I would have thought that 9/11 and the subsequent reductions in conference
attendance would have increased the need for books.  Perhaps the slack
is showing up on these technical lists (who is ready to reply to the fellow
who just spammed every member of this list plus the list itself with an
honest but misapplied request for help....).  I note that the traffic to the XSLT
Mulberry list remains consistent.
 
If you can say, are any of you that maintain pay-for-play training sites
seeing changes in traffic?  What about the free-for-play sites?
 
Actually, a reduction in the number of "will be doorstops before the
check to B&N cashes" books may be a good thing in one sense.   While this
is going on, some technologies will become a bit more solid
at the edges and that will improve the manuscript content.
 
len

From: AndrewWatt2000@aol.com [mailto:AndrewWatt2000@aol.com]
In a message dated 25/03/02 20:25:31 GMT Standard Time, clbullar@ingr.com writes:


Anyone noticed that technical book publishing is in something
of a slump right now?  

Yes it is.
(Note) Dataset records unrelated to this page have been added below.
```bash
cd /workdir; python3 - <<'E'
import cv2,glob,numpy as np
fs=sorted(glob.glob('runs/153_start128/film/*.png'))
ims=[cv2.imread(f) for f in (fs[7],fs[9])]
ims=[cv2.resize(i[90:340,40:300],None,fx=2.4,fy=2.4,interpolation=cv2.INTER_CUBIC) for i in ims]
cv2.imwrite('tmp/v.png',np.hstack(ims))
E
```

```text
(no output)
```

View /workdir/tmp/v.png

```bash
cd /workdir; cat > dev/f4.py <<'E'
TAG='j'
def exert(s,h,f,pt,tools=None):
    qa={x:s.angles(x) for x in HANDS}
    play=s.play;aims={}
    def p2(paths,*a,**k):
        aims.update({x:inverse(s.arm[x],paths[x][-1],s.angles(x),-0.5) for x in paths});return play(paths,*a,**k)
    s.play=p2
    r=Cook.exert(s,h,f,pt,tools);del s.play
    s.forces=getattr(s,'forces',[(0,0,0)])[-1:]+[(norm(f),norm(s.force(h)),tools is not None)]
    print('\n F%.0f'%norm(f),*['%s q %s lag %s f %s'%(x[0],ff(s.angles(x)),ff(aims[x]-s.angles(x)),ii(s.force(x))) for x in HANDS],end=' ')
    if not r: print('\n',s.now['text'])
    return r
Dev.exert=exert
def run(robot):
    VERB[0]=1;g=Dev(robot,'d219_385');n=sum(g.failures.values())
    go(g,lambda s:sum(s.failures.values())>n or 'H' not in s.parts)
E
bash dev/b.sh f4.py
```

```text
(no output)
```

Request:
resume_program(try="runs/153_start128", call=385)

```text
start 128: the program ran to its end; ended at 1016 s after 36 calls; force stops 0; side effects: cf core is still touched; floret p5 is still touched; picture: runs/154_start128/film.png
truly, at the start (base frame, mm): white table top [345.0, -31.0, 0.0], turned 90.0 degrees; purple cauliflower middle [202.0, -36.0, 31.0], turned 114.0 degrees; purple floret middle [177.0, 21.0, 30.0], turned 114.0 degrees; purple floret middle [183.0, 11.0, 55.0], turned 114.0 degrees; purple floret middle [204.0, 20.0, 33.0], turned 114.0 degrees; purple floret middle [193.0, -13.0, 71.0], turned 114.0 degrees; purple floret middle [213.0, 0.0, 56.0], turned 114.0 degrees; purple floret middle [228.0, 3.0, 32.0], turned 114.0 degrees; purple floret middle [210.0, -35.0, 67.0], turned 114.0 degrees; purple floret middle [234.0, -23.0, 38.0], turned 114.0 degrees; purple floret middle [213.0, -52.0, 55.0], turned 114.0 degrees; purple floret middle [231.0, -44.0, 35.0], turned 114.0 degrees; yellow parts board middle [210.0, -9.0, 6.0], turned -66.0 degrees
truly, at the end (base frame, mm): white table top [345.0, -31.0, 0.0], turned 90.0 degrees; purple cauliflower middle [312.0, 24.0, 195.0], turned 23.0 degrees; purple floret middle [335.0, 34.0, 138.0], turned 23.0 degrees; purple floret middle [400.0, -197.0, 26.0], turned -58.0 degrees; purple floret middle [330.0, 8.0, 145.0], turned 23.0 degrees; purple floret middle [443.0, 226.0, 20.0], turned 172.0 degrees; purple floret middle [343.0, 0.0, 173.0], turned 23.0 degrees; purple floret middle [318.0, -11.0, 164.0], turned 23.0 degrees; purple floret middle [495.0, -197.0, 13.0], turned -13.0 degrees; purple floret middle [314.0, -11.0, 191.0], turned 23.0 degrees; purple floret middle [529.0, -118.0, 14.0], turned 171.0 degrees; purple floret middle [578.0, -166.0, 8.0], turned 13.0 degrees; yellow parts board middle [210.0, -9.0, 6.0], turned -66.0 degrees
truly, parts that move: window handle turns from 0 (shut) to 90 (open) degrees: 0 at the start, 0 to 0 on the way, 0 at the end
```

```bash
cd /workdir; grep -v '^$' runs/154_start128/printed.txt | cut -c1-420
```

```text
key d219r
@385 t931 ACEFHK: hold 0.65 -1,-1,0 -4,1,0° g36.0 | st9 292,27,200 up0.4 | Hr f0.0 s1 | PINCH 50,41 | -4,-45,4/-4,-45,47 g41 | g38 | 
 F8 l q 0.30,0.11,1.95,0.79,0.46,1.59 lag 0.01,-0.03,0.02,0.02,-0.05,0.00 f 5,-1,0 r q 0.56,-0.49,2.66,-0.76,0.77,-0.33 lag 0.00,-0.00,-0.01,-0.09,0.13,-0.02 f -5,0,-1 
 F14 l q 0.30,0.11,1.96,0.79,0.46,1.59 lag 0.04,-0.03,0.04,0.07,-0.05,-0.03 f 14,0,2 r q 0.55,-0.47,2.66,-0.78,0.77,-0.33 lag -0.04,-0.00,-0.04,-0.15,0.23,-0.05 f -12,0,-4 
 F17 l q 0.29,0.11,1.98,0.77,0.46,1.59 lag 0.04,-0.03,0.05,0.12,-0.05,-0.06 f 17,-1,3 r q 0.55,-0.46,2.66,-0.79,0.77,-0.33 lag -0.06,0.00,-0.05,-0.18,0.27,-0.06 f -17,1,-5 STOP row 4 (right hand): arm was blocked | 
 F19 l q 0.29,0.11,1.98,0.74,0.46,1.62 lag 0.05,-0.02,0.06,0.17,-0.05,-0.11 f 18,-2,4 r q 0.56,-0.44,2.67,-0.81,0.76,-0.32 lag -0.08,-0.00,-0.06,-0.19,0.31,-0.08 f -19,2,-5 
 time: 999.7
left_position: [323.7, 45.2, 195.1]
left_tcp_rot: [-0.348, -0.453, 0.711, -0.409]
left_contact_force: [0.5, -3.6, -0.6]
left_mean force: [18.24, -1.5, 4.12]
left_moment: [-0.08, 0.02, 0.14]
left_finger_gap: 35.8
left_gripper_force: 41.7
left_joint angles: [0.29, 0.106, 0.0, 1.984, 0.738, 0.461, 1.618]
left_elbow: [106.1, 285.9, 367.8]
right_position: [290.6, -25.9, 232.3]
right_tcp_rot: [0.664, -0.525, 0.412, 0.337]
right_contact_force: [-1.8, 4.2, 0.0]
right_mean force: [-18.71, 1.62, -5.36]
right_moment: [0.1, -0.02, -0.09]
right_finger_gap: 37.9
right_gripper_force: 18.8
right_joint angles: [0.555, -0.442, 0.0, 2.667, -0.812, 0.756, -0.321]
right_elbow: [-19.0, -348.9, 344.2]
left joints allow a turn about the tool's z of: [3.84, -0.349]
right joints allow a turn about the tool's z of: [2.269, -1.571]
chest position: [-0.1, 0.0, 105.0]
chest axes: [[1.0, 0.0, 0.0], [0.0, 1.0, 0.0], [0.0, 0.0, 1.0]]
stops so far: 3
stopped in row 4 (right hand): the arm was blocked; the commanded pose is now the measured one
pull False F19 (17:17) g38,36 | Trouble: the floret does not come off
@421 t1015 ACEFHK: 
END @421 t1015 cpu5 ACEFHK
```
One reason is that many/most/all technical publishers cancelled at least some books after the combination of dot.bomb and the events of 11th September. If income was down (which it was) then the reflex response from an accountant is to cut outgoings which attempts to balance the books in the short term but cancelling books is eating seed corn, in a sense.

Those cancellations from Autumn (Fall) 2001 are now feeding through in the beginning of a reduction of arrival of new titles.I suspect the knock-on effects could be there for maybe another 6 months or so. Some publishers are still pretty nervy.